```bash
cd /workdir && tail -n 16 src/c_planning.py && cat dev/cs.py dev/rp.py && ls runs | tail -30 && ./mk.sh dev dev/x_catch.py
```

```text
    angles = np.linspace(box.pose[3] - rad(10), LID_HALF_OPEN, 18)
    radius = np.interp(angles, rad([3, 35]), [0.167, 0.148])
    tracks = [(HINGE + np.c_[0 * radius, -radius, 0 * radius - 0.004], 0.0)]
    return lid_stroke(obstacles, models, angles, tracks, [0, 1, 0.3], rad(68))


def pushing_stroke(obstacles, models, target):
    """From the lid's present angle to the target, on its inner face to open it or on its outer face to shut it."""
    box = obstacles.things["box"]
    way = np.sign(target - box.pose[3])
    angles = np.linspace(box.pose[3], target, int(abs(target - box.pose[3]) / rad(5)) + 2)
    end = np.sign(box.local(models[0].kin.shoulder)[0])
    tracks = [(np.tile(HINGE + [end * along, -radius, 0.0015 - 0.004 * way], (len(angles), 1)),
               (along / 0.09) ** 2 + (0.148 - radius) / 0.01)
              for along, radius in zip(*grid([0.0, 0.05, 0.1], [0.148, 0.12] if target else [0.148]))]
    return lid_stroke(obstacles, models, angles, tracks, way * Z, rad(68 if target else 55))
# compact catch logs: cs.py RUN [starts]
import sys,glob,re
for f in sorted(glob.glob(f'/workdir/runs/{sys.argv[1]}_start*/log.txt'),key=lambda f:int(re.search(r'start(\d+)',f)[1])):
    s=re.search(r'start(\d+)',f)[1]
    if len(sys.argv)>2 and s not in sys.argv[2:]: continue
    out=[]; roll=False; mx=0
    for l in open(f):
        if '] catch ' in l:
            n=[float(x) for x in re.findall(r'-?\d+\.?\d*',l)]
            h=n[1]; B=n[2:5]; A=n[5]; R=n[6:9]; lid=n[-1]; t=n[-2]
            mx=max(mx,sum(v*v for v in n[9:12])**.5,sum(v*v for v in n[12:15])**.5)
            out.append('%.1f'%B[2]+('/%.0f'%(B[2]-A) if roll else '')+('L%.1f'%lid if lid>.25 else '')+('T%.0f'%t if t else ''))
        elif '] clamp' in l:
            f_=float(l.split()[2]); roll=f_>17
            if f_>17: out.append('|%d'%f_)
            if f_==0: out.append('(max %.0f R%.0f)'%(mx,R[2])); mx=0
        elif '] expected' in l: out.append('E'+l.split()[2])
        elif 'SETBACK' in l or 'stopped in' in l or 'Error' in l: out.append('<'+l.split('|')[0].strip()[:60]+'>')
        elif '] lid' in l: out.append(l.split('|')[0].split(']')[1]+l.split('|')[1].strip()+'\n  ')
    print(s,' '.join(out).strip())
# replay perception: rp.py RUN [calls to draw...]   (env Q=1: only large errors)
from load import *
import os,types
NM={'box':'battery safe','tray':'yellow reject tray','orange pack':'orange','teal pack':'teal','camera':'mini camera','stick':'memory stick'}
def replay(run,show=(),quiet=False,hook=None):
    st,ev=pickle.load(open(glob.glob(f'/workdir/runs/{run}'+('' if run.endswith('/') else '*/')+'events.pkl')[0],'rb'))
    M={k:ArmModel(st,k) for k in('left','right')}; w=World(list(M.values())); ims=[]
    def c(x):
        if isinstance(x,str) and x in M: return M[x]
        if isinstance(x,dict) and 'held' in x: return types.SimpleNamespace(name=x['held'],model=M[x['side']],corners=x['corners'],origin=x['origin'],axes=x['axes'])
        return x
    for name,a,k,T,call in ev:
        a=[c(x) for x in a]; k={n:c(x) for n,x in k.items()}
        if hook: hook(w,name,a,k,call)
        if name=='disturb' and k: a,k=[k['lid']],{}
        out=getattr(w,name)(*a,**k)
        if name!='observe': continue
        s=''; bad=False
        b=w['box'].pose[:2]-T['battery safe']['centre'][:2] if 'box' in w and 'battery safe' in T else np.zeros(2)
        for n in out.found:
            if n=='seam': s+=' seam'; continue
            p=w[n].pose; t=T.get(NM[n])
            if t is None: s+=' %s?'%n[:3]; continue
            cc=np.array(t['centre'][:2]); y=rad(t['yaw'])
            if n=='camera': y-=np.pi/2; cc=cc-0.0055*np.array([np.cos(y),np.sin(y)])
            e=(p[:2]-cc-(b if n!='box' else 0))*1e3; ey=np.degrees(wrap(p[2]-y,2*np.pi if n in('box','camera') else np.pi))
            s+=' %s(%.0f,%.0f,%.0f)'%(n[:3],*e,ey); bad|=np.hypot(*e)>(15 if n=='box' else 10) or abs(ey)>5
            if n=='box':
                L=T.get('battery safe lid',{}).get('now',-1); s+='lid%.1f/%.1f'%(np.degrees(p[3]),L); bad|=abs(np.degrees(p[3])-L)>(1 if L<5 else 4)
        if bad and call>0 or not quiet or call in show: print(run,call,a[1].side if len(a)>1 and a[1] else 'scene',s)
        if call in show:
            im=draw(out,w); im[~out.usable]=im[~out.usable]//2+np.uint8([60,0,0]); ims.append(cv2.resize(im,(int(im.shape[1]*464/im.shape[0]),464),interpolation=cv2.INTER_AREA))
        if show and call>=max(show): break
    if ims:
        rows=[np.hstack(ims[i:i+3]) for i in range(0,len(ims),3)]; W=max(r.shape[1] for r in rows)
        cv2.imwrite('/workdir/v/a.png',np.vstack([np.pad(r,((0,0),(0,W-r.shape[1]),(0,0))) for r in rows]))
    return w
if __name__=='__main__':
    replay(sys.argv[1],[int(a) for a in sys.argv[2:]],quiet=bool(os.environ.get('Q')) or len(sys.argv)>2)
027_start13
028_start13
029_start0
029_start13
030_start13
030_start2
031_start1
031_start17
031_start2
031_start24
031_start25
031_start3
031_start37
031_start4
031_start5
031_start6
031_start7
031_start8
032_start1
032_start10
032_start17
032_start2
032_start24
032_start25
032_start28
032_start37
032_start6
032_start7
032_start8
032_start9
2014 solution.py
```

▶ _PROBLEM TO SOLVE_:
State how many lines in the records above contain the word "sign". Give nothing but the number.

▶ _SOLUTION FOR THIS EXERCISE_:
2